RadNet Quarterly Capital Return Summary

Image and Data: HB US Equity Strategy


We got a respective upside in H2 FY22, tilting exposure to names that offer tangible sources of value in valuation. This includes [aside from DCF valuation, but this is sensitive to rates at present] cash flow and book value/tangible book value.

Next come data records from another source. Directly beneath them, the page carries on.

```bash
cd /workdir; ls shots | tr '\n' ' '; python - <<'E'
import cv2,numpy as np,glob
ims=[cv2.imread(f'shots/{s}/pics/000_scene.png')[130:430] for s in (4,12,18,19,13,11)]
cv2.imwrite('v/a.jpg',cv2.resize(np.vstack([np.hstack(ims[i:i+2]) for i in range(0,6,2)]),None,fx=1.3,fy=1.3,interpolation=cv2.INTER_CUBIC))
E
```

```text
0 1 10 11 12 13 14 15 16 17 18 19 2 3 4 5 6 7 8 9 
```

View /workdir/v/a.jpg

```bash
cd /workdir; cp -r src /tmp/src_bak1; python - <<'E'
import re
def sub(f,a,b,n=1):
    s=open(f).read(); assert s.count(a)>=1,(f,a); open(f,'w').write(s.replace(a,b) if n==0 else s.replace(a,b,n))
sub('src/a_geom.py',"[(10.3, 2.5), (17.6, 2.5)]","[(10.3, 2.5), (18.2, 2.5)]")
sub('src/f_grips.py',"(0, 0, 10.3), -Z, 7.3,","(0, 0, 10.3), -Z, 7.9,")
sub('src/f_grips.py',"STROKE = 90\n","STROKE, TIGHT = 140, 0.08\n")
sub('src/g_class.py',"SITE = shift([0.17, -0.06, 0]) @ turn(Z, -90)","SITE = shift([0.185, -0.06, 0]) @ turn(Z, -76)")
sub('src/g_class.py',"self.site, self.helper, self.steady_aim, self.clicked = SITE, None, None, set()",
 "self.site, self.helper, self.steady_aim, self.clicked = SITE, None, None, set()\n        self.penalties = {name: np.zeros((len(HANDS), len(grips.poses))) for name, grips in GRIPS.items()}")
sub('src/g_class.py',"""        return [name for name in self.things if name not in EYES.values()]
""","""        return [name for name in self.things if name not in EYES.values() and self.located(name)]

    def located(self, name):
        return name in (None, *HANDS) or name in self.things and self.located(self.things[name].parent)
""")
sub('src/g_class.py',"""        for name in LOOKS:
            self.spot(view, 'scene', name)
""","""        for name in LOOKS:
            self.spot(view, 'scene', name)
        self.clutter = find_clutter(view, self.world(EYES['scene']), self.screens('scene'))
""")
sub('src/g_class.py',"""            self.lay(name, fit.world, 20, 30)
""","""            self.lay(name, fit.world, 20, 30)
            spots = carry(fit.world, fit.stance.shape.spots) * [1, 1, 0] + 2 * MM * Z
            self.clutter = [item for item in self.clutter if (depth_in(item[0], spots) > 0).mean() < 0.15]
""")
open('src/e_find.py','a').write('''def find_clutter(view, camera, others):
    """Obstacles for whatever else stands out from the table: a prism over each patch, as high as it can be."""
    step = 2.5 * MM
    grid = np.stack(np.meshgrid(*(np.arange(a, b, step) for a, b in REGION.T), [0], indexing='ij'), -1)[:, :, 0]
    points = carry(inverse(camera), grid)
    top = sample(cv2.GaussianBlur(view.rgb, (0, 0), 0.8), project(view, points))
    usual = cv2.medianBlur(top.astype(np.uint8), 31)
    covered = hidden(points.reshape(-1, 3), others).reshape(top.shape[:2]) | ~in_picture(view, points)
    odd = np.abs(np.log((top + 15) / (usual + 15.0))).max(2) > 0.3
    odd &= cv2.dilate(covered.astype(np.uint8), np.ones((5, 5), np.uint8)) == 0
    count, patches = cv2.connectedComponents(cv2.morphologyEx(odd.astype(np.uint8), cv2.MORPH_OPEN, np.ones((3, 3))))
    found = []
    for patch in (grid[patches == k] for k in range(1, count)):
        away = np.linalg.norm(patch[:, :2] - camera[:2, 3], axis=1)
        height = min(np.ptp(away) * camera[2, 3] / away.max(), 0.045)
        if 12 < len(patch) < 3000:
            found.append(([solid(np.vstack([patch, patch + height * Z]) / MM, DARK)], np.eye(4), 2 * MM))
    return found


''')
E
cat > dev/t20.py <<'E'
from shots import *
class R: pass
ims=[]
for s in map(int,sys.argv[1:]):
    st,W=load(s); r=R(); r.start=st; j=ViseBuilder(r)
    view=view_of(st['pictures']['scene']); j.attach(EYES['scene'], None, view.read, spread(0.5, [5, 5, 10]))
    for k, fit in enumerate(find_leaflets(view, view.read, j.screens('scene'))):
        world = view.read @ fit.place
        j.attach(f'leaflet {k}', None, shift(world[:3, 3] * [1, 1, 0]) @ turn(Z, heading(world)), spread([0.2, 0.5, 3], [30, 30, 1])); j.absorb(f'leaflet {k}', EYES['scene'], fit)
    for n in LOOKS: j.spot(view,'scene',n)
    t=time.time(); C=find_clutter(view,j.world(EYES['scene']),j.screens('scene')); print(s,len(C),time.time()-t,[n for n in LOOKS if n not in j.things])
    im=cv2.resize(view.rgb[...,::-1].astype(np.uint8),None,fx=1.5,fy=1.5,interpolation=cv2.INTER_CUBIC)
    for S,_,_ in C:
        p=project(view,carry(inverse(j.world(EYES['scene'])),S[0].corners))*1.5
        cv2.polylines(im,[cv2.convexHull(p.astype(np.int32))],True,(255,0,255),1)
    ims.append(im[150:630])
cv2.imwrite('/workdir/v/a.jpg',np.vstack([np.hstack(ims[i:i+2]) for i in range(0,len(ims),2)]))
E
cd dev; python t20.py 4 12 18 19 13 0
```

RDNT has a negative tangible book value of equity, however, the percentage of assets, goodwill and intangible assets remains below 40%, as shown below.

This is attractive to us, compared to companies with similar business models in acquisitions and opening sites de novo, goodwill often skews the balance sheet. We believe that the company continues to pay reasonable prices for its acquisitions, given the percentage of goodwill it records on the balance sheet.

Exhibit 6. RDNT EX15–T2 EX22 Asset Structure

Book value of inventory RDNT

Data: HB Insights, RDNT SEC Filings

On that front, stocks look fairly priced at ~2.7x book value, although RDNT is also priced at ~6x EV/equity book value. If we were to pay this enterprise value, we would theoretically pay $47 per share, a substantial premium.

It should also be noted that the return on FCF equity for investors is only 3.3% on this valuation, ruling out the duration of equity. At 25x forward FCF estimates of $47 million, that puts RDNT at $21, and at 38x forward P/E, our FY23 EPS estimates put it at $22. Each of these suggests that we could pay a fair and reasonable price for the entry and/or reallocation of RDNT to our equity risk.

Piece 7.

RDNT valuation

Data: HB Insights

In short

We are bullish on RDNT stocks and believe the stock will catch a bid as part of a sector rotation into healthcare going forward. Investors are positioning themselves towards defensive sectors like healthcare and rewarding fundamentals within the space.

RDNT has several interesting features. Imaging is a multivariate service linked to a multitude of medical and paramedical fields. It has countless referral sources and is a necessity for specialized medical treatment in almost all cases. RDNT has additional features, in that, overall, it receives payment before the service is delivered. The shares also seem fair and reasonably priced. We RDNT rate a purchase.